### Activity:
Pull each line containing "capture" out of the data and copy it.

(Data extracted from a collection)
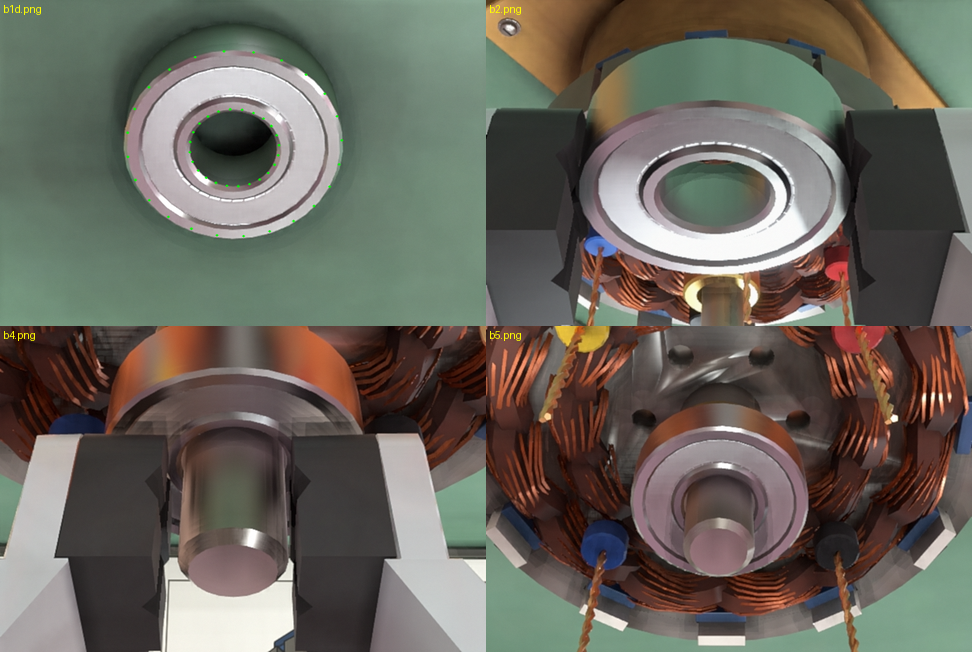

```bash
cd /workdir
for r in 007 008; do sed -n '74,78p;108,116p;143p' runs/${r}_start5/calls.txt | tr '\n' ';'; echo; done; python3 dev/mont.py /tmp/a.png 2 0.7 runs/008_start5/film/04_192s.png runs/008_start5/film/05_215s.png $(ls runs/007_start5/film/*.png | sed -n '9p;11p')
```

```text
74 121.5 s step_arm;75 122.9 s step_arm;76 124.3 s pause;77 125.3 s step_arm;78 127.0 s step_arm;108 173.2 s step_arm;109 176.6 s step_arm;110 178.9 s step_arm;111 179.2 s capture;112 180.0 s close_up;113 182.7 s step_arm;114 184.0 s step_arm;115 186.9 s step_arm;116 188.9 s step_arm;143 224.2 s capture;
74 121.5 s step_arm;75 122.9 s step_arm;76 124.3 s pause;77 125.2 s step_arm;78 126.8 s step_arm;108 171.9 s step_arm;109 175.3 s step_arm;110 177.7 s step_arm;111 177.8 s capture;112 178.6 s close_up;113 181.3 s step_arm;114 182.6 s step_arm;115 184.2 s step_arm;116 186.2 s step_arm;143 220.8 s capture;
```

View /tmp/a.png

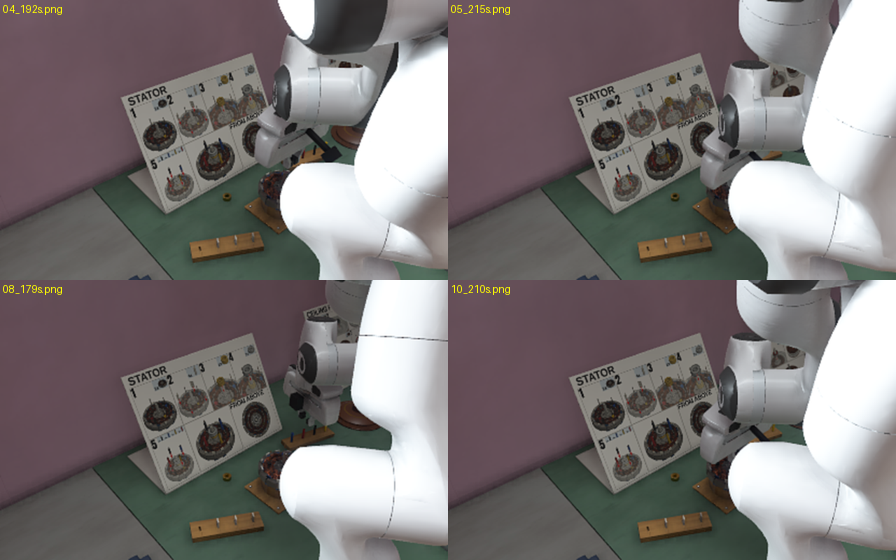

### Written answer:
74 121.5 s step_arm;75 122.9 s step_arm;76 124.3 s pause;77 125.3 s step_arm;78 127.0 s step_arm;108 173.2 s step_arm;109 176.6 s step_arm;110 178.9 s step_arm;111 179.2 s capture;112 180.0 s close_up;113 182.7 s step_arm;114 184.0 s step_arm;115 186.9 s step_arm;116 188.9 s step_arm;143 224.2 s capture;
74 121.5 s step_arm;75 122.9 s step_arm;76 124.3 s pause;77 125.2 s step_arm;78 126.8 s step_arm;108 171.9 s step_arm;109 175.3 s step_arm;110 177.7 s step_arm;111 177.8 s capture;112 178.6 s close_up;113 181.3 s step_arm;114 182.6 s step_arm;115 184.2 s step_arm;116 186.2 s step_arm;143 220.8 s capture;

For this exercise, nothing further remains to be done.